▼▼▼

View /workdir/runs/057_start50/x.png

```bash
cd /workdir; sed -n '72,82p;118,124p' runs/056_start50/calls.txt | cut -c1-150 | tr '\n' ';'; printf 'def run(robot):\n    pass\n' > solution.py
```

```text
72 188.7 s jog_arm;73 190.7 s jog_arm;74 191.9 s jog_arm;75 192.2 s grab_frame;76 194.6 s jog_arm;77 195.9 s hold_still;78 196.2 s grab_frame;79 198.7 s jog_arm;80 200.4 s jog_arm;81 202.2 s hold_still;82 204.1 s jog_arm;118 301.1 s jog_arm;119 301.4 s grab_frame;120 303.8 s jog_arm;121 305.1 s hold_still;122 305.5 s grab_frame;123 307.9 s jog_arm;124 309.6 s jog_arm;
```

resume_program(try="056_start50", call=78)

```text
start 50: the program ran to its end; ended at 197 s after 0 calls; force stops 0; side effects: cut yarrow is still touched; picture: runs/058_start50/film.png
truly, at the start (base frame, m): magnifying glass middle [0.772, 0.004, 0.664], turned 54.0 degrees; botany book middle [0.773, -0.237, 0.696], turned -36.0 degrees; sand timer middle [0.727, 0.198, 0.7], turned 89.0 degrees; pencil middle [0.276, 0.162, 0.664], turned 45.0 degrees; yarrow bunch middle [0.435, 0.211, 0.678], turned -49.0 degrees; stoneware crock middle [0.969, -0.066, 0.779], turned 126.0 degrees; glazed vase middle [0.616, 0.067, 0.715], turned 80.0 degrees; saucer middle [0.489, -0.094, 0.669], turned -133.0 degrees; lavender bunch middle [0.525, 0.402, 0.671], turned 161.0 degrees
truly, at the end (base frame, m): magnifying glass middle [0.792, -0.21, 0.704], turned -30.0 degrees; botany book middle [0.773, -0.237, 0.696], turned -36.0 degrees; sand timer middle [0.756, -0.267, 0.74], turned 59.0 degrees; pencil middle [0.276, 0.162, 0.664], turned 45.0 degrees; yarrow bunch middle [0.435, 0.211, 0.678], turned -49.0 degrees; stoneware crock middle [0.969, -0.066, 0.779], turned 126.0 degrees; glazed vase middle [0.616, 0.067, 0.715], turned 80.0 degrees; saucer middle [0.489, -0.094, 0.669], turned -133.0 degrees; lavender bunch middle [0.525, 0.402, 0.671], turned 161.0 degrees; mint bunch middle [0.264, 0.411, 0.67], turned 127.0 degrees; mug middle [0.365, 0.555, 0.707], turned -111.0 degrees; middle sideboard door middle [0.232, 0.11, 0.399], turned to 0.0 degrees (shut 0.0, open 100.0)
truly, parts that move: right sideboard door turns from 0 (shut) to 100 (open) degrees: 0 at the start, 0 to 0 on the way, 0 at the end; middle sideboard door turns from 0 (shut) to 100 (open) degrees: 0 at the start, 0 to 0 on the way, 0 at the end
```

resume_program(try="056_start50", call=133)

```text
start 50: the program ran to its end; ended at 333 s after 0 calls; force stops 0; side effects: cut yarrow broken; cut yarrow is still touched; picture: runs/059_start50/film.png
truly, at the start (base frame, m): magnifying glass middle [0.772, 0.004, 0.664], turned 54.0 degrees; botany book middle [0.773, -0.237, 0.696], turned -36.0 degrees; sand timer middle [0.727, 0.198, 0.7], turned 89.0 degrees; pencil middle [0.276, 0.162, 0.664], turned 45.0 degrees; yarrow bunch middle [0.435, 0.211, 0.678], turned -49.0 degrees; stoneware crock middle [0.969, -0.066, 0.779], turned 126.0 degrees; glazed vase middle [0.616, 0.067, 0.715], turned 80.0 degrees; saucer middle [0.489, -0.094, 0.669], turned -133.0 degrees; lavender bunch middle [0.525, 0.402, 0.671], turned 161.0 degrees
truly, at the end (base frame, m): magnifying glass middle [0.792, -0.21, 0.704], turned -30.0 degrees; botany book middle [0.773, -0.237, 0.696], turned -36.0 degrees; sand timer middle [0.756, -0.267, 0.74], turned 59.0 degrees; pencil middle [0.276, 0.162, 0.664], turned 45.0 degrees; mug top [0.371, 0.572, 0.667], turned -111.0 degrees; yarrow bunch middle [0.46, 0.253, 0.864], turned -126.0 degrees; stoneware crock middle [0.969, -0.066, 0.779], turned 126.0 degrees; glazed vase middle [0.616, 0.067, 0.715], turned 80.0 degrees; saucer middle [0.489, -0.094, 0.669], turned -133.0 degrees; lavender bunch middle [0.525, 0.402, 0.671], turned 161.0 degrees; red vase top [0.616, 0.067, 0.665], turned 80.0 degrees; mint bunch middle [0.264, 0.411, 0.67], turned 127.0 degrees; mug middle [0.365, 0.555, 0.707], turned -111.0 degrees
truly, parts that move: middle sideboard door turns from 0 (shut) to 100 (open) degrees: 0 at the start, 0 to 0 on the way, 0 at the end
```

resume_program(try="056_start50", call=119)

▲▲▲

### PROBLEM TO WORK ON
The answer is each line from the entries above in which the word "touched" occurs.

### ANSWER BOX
start 50: the program ran to its end; ended at 197 s after 0 calls; force stops 0; side effects: cut yarrow is still touched; picture: runs/058_start50/film.png
start 50: the program ran to its end; ended at 333 s after 0 calls; force stops 0; side effects: cut yarrow broken; cut yarrow is still touched; picture: runs/059_start50/film.png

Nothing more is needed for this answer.